We often come across many people in this world..Few of them are insignificant and few of them remain significant in our lives..And we call those significant ones as FRIENDS..I was just wondering what is the underlying phenomena of making friends with a person..After having analysed few friendships I was amazed to see that a significant proportion of the them have a selfish motive behind..Oh my goodness have a look at these contexts which I came across, a number of times when it comes to making friends..

--> An entity X is friends with an entity Y because Y is popular among a certain group of entities..There exists an entity Z that is known to Y..Entity X uses Y as an opportunity to open up doors of conversation with entity Z..(This we see often..Specially when X and Z are of opposite genders..)

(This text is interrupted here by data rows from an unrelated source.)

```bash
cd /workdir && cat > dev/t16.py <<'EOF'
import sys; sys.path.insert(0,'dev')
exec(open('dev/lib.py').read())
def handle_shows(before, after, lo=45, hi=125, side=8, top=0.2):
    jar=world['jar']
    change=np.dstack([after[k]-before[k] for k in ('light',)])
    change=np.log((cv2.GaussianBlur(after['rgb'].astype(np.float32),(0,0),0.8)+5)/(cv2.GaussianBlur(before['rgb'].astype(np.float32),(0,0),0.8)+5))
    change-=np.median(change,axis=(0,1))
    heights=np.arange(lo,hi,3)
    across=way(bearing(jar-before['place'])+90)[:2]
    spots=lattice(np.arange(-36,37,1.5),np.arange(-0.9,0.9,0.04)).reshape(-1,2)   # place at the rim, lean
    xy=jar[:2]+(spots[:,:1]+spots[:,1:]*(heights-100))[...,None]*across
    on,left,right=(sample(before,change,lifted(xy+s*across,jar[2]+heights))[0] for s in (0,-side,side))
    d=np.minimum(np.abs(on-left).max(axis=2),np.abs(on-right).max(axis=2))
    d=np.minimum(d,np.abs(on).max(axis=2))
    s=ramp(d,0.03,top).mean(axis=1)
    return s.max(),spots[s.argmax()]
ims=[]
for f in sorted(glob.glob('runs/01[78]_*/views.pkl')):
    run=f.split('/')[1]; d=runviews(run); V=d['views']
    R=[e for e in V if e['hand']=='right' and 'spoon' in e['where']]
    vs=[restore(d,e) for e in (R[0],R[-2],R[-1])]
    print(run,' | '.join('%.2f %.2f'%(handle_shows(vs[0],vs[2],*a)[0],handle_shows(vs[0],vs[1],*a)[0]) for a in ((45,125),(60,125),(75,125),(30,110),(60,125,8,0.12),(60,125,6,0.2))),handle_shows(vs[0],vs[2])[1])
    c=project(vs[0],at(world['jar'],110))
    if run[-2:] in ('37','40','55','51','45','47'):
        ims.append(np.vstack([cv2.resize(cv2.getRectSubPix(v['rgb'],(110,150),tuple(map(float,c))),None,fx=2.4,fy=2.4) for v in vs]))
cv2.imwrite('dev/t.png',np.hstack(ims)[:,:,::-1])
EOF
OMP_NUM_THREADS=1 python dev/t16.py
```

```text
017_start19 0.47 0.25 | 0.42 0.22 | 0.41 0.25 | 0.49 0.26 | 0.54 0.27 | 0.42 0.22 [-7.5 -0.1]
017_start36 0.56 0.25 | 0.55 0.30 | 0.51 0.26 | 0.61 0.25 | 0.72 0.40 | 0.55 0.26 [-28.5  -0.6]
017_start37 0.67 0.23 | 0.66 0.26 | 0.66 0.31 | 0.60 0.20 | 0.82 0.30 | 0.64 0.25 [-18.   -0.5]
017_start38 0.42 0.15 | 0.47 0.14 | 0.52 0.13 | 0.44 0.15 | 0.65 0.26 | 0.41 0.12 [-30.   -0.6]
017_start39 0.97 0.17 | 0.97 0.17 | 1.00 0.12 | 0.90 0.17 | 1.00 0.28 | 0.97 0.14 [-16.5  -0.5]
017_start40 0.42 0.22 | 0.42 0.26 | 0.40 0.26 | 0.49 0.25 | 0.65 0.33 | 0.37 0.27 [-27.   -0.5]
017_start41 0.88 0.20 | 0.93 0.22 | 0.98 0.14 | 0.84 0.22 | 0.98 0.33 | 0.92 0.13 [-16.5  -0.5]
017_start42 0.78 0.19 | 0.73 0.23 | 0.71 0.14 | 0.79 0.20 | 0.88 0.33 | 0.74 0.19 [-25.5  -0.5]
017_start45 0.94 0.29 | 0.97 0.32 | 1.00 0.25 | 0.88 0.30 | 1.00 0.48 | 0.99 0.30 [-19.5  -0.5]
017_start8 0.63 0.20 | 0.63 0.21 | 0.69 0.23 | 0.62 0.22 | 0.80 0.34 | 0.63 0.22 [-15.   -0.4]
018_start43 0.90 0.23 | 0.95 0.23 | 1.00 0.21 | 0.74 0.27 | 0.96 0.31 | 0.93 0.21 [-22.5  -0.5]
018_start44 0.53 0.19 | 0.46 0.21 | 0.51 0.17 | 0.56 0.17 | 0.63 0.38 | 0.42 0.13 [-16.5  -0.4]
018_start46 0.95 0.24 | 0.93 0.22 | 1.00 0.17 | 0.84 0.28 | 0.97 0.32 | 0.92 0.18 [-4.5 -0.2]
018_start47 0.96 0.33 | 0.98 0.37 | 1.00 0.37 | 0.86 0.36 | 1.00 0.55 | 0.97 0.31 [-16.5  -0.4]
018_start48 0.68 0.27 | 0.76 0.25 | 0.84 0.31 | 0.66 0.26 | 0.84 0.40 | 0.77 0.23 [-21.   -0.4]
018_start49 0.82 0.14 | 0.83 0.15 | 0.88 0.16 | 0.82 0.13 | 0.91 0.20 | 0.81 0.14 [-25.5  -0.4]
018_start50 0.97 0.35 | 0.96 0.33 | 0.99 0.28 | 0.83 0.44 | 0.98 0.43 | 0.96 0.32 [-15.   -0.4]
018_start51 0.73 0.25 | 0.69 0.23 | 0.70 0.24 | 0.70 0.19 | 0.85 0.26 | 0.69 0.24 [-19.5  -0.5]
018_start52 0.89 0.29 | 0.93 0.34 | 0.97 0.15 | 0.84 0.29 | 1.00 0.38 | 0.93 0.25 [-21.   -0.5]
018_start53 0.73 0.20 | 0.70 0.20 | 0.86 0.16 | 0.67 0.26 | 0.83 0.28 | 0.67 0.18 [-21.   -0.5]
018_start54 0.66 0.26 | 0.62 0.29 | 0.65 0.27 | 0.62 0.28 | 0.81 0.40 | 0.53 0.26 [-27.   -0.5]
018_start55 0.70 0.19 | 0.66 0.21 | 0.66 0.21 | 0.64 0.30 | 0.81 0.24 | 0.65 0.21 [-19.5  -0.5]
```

--> An entity X is friends with an entity Y because Y studies well..By being friends with Y, X assumes that Y will probably play a significant role in moulding his/her career or in accomplishing short term goals in technical aspects..(This part of the shit is what I hate the most..)

--> An entity X is friends with entity Y because Y is rich..By being friends with a rich Y, X assumes that life is jill-jill-jinga..X can have all the fun when Y is around because Y pays for X always and spends money for him/her..(Trust me, such people do exist..)

The list actually goes on and on..We are living in a highly socialized society where most of the friendships we see around us are predominantly driven by selfishness..Just question yourself..Why is he/she your friend??..Because he/she helps me??..or because he/she is fun to be around??..If your answers sound like this, then surely you need to work out on your friendships..Friendship never finds an answer for the above question..That is because a true friendship or bond is never based on logical reason..And such friendships are very few..Just try to analyze yourself to get a feel of this..Just close your eyes and question yourself, "Who are all my friends??"..The few names that spontaneously pop out of your brain stack are your true friends and the rest are just acquaintances rather than friends..You need to dig your brain harder to remind yourself of these acquaintances..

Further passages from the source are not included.